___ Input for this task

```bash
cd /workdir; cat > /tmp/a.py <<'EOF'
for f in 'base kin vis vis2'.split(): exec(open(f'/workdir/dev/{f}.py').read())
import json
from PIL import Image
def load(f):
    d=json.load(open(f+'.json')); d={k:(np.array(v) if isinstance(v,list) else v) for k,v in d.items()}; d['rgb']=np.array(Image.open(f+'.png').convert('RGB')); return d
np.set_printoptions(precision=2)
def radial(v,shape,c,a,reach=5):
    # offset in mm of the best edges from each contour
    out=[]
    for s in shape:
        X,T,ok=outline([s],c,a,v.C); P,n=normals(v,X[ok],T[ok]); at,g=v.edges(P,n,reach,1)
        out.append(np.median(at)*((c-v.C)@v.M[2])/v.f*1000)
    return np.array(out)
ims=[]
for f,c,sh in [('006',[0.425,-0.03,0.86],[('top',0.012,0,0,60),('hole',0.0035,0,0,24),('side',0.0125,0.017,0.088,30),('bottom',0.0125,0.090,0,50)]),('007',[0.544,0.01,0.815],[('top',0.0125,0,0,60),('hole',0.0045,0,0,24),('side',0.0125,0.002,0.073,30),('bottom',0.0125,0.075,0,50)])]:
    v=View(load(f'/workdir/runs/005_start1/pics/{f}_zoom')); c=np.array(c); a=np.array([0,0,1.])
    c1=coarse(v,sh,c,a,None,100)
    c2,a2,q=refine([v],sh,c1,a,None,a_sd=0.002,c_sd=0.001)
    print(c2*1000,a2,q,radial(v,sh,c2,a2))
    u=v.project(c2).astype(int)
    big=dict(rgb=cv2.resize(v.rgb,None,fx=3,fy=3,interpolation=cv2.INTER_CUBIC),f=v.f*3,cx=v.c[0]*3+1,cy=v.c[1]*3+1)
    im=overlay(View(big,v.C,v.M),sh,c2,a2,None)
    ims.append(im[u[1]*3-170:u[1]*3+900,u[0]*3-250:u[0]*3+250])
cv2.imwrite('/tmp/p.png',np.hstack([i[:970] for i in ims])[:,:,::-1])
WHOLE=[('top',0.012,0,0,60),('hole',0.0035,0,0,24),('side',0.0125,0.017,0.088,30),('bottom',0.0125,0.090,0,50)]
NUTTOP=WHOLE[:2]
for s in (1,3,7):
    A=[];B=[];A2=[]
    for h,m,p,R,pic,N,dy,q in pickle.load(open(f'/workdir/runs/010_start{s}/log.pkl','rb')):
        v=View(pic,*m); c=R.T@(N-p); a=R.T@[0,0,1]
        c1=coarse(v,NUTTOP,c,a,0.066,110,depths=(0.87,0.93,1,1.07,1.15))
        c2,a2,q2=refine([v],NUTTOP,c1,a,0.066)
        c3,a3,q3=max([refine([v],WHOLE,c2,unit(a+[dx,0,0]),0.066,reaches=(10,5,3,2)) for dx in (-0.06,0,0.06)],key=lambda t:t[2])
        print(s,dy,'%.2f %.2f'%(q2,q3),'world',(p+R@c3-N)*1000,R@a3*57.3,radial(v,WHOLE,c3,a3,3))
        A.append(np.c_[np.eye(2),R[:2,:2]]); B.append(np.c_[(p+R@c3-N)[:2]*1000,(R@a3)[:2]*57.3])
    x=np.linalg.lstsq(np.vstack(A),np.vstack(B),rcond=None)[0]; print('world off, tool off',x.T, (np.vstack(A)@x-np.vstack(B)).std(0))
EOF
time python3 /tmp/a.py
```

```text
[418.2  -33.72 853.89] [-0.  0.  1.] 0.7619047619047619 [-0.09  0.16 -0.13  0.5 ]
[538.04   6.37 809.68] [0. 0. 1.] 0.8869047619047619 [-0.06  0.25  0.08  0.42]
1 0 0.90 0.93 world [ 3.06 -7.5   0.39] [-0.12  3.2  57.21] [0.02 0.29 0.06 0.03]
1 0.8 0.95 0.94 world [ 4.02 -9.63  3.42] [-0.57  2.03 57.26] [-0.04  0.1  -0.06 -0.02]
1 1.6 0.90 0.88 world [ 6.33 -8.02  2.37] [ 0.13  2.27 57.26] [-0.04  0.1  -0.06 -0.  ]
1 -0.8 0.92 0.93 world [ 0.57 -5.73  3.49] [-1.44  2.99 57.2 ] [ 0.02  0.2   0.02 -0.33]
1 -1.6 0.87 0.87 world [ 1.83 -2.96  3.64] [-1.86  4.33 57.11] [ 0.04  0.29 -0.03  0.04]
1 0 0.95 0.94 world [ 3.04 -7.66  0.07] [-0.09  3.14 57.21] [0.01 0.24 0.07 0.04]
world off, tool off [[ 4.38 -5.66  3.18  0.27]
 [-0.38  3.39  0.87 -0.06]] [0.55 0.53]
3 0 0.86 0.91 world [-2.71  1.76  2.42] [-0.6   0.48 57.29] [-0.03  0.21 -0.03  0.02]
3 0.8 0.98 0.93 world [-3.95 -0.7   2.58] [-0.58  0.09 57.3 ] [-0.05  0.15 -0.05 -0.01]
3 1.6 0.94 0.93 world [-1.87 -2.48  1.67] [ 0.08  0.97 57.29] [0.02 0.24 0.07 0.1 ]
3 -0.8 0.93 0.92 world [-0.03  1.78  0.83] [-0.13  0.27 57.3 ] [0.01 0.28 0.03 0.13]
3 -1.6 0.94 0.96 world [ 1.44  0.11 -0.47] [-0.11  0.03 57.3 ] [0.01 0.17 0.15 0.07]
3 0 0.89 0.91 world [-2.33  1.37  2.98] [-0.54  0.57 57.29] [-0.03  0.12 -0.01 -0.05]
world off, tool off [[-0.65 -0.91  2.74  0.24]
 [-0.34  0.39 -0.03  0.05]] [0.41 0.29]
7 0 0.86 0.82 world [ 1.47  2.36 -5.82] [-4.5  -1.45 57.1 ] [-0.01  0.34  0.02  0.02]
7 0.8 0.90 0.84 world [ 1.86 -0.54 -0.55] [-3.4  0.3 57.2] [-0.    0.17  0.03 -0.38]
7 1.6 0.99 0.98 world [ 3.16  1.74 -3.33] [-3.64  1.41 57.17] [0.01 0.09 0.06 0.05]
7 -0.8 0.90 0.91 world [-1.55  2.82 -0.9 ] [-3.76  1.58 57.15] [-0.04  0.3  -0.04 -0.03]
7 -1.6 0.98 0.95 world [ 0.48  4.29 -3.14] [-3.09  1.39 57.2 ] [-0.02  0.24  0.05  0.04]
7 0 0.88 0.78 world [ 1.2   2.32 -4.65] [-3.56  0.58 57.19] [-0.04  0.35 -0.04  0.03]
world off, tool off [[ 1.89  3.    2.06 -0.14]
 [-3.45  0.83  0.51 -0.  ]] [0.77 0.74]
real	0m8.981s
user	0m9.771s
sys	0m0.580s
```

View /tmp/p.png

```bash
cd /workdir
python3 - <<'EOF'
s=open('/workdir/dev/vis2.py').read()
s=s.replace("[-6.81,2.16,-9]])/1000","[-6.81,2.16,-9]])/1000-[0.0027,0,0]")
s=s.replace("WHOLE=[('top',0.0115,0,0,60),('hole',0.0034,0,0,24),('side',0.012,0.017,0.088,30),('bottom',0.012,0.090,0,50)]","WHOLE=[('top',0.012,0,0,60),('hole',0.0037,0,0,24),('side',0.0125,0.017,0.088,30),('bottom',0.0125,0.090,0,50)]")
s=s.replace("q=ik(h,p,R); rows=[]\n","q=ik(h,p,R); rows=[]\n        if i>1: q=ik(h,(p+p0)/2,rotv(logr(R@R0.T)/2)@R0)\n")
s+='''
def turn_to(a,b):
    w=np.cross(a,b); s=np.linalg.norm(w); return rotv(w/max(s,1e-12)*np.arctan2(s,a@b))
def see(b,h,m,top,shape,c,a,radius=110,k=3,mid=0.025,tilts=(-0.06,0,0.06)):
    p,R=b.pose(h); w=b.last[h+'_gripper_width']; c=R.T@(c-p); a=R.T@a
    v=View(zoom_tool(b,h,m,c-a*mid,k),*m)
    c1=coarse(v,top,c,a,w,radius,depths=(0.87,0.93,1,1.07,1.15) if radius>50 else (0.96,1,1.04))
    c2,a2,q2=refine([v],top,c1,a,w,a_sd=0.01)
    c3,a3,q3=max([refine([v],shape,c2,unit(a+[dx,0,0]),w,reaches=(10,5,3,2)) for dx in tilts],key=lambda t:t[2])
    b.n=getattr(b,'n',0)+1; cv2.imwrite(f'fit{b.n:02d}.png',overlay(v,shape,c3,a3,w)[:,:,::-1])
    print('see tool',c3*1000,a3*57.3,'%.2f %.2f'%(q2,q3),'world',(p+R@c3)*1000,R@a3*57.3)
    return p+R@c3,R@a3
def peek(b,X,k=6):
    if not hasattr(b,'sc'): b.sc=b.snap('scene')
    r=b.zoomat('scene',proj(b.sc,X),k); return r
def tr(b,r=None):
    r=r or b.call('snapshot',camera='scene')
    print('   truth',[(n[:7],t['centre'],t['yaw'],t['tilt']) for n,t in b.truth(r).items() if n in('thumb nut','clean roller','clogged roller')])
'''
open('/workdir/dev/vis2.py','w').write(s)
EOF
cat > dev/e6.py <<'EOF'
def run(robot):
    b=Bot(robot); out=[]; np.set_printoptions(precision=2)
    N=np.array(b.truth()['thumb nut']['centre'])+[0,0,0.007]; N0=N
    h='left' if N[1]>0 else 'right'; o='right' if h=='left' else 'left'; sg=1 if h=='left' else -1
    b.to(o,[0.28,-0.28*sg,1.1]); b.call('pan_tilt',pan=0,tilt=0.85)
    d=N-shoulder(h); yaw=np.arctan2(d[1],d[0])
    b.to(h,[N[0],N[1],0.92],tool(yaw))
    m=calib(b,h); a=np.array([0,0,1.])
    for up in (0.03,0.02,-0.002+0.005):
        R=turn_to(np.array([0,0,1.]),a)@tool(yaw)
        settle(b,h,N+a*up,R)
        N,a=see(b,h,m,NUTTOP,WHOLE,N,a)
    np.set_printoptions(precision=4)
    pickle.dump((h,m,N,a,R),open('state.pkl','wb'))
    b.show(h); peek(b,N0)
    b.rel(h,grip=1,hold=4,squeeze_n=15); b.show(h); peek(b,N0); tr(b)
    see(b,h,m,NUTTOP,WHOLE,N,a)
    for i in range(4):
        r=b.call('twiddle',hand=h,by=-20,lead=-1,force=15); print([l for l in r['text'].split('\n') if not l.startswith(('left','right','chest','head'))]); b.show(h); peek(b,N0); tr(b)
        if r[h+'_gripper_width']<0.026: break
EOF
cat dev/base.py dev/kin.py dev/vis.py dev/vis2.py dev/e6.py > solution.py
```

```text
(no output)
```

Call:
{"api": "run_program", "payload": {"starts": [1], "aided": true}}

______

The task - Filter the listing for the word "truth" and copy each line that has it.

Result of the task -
    print('   truth',[(n[:7],t['centre'],t['yaw'],t['tilt']) for n,t in b.truth(r).items() if n in('thumb nut','clean roller','clogged roller')])
    N=np.array(b.truth()['thumb nut']['centre'])+[0,0,0.007]; N0=N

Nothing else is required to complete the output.